O Estado de São Paulo, n. 45853, 03/05/2019. Política, p. A6

 

Moro evita isentar quem atira contra invasores

Breno Pires

03/05/2019

 

 

Para ministro, é ‘prematuro’ discutir perdão a produtores rurais, como quer Bolsonaro

Coletiva. O ministro da Justiça, Sérgio Moro, participou de entrevista para tratar de ações da Polícia Rodoviária Federal

Promessa de campanha reiterada nesta semana pelo presidente Jair Bolsonaro a representantes do agronegócio, a isenção da punição a produtores rurais que atirarem contra invasores de terra ainda precisa ser mais discutida pelo governo, de acordo com o ministro da Justiça e Segurança Pública, Sérgio Moro. A questão é o mais recente ponto de descompasso entre presidente e ministro.

“É prematuro discutir essas questões sem que nós tenhamos ela ainda como uma política pública absolutamente delimitada”, disse Moro, sem esconder o desconforto com o assunto. “Existem políticas públicas que são formuladas dentro do governo, com interação das diversas pastas envolvidas, do Ministério da Justiça e Segurança Pública quando há essa pertinência temática, e essas políticas públicas são gestionadas, discutidas, há idas e vindas, avanços e recuos”, afirmou.

O comentário de Moro, que não quis se aprofundar no tema, foi feito durante uma entrevista coletiva à imprensa marcada para tratar de ações da Polícia Rodoviária Federal (PRF). O ministro não informou, por exemplo, se o presidente já pediu um parecer jurídico ou a própria elaboração da proposta de um projeto de lei.

Segundo um auxiliar de Moro ouvido pelo Estado, até ontem nenhum documento havia chegado ao ministério relacionado à isenção de punição para proprietários rurais que atirarem em invasores de terras. Os dois, porém, já tinham conversado sobre o tema.
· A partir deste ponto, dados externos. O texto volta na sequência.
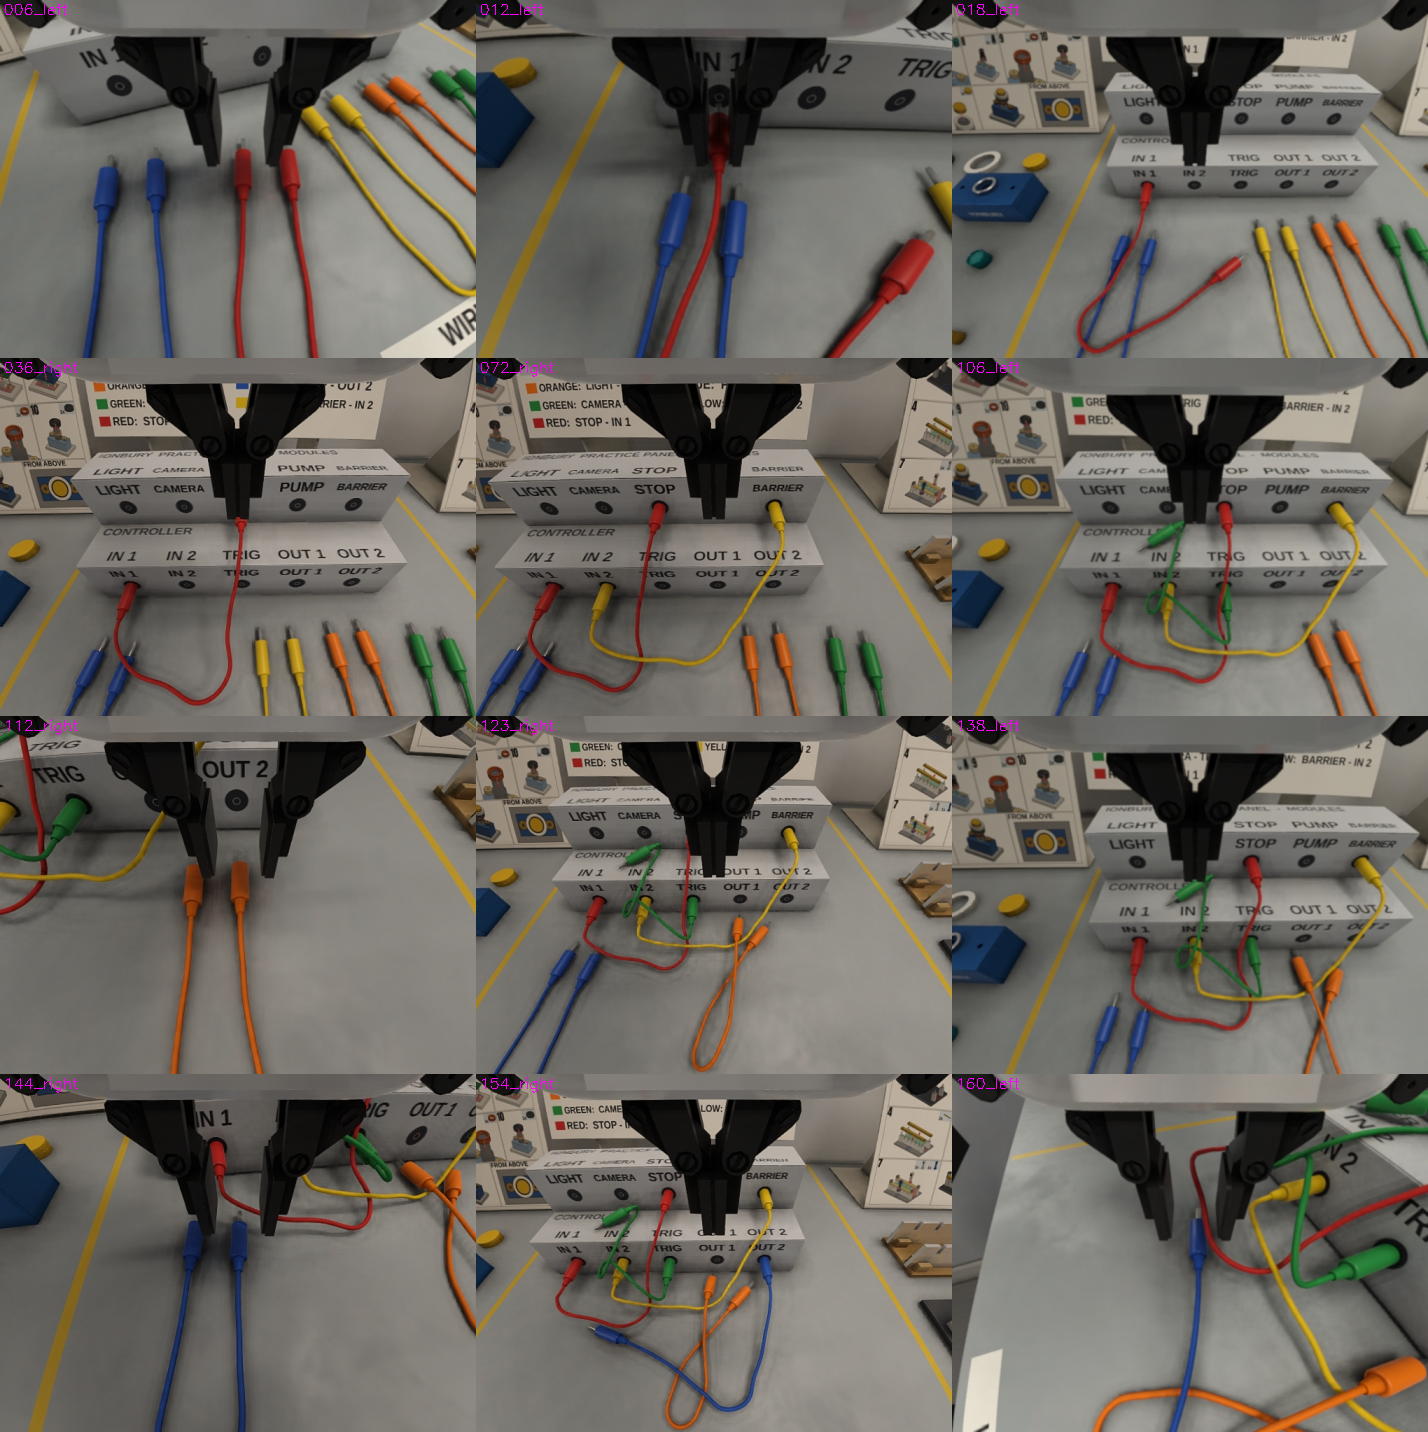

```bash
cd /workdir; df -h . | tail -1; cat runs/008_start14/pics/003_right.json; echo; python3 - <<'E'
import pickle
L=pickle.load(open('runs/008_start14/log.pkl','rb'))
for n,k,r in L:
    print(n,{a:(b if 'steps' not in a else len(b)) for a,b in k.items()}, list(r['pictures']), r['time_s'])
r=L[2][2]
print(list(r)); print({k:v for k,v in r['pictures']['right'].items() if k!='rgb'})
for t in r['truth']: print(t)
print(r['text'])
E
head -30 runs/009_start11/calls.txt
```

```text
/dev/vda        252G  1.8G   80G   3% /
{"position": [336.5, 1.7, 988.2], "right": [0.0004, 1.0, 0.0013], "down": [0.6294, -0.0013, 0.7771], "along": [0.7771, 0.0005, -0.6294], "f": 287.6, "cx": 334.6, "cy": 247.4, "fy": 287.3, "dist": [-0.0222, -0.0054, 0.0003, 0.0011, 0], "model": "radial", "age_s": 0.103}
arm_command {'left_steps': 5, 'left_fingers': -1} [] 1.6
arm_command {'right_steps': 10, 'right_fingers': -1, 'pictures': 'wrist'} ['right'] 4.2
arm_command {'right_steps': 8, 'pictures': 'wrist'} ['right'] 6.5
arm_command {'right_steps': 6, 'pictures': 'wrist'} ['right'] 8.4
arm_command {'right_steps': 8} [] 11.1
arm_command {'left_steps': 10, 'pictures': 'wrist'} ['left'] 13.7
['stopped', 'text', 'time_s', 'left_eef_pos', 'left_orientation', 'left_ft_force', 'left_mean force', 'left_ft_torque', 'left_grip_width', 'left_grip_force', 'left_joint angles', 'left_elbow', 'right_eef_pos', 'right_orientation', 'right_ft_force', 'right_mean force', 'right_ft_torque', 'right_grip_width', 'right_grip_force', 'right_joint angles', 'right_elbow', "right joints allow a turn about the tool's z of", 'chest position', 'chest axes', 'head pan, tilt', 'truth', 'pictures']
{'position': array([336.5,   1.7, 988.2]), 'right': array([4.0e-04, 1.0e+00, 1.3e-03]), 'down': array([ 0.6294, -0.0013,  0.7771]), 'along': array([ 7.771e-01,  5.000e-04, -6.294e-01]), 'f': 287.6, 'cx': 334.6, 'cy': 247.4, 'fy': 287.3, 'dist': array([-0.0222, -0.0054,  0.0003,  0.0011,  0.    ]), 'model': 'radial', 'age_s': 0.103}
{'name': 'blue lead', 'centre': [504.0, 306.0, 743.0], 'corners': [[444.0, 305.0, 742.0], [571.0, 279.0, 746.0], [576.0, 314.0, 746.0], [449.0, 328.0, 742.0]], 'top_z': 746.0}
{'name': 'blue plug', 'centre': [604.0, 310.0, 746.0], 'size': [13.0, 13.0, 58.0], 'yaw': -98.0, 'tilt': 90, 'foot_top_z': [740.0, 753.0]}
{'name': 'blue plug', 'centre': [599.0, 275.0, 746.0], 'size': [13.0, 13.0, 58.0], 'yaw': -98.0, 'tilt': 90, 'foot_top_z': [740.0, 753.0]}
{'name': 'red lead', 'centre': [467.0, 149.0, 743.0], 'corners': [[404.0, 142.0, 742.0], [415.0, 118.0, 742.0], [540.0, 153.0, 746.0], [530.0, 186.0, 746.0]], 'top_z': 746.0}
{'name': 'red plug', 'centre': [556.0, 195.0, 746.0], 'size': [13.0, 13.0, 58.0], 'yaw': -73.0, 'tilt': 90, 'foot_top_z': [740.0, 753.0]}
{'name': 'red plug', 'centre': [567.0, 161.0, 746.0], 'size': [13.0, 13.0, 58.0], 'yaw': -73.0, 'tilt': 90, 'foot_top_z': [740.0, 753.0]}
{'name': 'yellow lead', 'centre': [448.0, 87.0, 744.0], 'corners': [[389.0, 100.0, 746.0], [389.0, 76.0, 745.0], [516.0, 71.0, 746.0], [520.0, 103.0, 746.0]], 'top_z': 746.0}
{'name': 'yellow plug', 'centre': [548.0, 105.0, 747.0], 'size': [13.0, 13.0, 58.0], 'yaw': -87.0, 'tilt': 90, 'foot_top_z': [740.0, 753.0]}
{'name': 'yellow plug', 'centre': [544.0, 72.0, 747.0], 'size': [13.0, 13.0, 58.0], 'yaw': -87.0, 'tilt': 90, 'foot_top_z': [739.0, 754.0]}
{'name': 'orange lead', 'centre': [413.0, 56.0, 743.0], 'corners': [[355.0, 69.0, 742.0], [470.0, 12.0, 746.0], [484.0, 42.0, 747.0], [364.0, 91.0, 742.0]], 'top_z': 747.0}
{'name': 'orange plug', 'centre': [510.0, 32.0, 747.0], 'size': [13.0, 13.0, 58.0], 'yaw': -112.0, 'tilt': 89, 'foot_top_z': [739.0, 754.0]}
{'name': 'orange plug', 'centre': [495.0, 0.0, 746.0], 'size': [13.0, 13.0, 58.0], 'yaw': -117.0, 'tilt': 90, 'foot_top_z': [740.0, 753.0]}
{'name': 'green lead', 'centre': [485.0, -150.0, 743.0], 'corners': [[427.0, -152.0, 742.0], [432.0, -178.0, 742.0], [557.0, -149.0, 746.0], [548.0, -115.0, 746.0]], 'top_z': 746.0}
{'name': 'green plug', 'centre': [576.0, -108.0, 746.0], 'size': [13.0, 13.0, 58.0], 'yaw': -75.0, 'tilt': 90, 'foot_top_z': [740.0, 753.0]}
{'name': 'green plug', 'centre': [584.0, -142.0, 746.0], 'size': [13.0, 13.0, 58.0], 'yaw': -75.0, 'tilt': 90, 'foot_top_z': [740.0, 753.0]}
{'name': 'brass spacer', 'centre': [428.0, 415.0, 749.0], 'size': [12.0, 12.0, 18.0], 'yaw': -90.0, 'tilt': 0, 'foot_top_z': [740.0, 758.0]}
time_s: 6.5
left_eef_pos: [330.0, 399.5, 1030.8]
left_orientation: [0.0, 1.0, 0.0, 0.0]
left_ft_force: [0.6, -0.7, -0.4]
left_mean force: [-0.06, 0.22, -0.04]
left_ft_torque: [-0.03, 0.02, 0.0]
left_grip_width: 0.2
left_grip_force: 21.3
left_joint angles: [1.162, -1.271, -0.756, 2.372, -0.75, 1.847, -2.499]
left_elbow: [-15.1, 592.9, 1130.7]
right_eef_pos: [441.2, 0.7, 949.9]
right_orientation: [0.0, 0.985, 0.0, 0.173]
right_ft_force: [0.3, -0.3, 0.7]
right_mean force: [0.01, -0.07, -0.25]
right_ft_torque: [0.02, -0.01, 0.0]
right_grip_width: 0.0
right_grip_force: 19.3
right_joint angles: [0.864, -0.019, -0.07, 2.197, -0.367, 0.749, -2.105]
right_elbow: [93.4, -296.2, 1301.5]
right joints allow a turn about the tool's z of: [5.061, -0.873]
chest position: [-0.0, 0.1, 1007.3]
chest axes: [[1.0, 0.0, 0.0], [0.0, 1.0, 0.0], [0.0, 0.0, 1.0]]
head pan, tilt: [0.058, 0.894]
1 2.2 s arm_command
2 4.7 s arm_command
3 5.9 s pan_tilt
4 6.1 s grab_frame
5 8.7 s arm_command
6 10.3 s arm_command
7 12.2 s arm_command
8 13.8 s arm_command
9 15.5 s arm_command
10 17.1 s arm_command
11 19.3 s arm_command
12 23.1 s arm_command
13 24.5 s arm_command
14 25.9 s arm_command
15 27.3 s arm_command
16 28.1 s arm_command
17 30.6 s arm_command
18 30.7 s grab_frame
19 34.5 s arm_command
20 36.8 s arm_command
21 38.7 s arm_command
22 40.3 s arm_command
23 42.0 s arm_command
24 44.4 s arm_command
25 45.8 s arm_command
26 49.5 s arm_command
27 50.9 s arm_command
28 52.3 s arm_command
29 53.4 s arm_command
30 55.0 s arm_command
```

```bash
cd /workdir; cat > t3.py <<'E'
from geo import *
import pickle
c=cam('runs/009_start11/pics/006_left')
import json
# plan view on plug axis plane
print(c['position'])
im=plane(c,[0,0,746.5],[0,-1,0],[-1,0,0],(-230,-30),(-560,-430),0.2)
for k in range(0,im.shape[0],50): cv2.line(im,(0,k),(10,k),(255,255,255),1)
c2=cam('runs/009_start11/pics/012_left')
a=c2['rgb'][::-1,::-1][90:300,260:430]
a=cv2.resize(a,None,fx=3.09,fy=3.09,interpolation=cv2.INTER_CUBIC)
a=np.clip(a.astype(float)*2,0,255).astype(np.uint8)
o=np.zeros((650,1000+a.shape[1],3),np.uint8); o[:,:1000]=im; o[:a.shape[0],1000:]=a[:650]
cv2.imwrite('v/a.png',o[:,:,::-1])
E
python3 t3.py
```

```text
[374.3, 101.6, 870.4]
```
Anteontem, Moro disse que a discussão sobre esse assunto era “prematura”. “Antes de ter no papel exatamente o que vai se propor, quais são os limites do que vai se propor e tal, é muito prematura essa discussão”, disse, durante entrevista à rádio Jovem Pan. “Eu, sinceramente, não me sinto confortável em discutir esses assuntos. São questões que eu ainda tenho que falar com o presidente, ouvi-lo, discutirmos e colocar algo sólido no papel.”

A promessa de Bolsonaro, feita ainda quando ele era candidato à Presidência, foi reforçada na segunda-feira passada, em um dos mais importantes eventos do agronegócio do País. “Vai dar o que falar”, reconheceu Bolsonaro, durante o discurso de abertura da Agrishow, em Ribeirão Preto (SP), ao afirmar que encaminharia projeto de lei para ajudar a combater a violência no campo. “A propriedade privada é sagrada e ponto final”, declarou no evento.

Em seguida, detalhou a proposta. “É fazer com que, ao defender a sua propriedade privada ou a sua vida, o cidadão de bem entre no excludente de ilicitude, ou seja, ele responde, mas não tem punição. É a forma que nós temos que proceder para que o outro lado, que teima em desrespeitar a lei, tema vocês, tema o cidadão de bem, e não o contrário”, disse.

Diálogo. Sempre que um decreto ou uma alteração legislativa pretendida pelo governo afeta a área de trabalho de um ministério, o normal é que essa pasta seja ouvida e se manifeste sobre a legalidade das propostas.

Foi feito assim, por exemplo, no decreto que facilitou as regras para obtenção de posse de armas – o Ministério da Justiça e Segurança Pública foi ouvido. Na ocasião, Moro propôs um limite de duas armas de fogo por pessoa. Bolsonaro, no entanto, ampliou para quatro.

DESENCONTROS

• Excludente de ilicitude

Na mesma semana em que o presidente Jair Bolsonaro anunciou na maior feira de agronegócio do Brasil, a Agrishow, que pode isentar produtores rurais que atirarem contra invasores, o ministro da Justiça e Segurança Pública, Sérgio Moro, disse que ainda “era prematuro” discutir essa questão.

• ‘Desconvite’ a Ilona Szabó

A cientista política Ilona Szabó, que dirige o Instituto Igarapé, especializado em estudos sobre segurança pública, foi convidada por Moro para integrar, como suplente, o Conselho Nacional de Política Criminal e Penitenciária. Após protestos da base de Bolsonaro nas redes sociais, a cientista foi desconvidada.

• Mudança do Coaf

Moro tem reiterado publicamente o desejo de que o Conselho de Controle de Atividades Financeiras (Coaf) permaneça no Ministério da Justiça. As declarações vêm após Bolsonaro afirmar que não se opunha a retirar o Coaf de Moro e deixá-lo com o ministro Paulo Guedes, da Economia, para obter apoio no Congresso.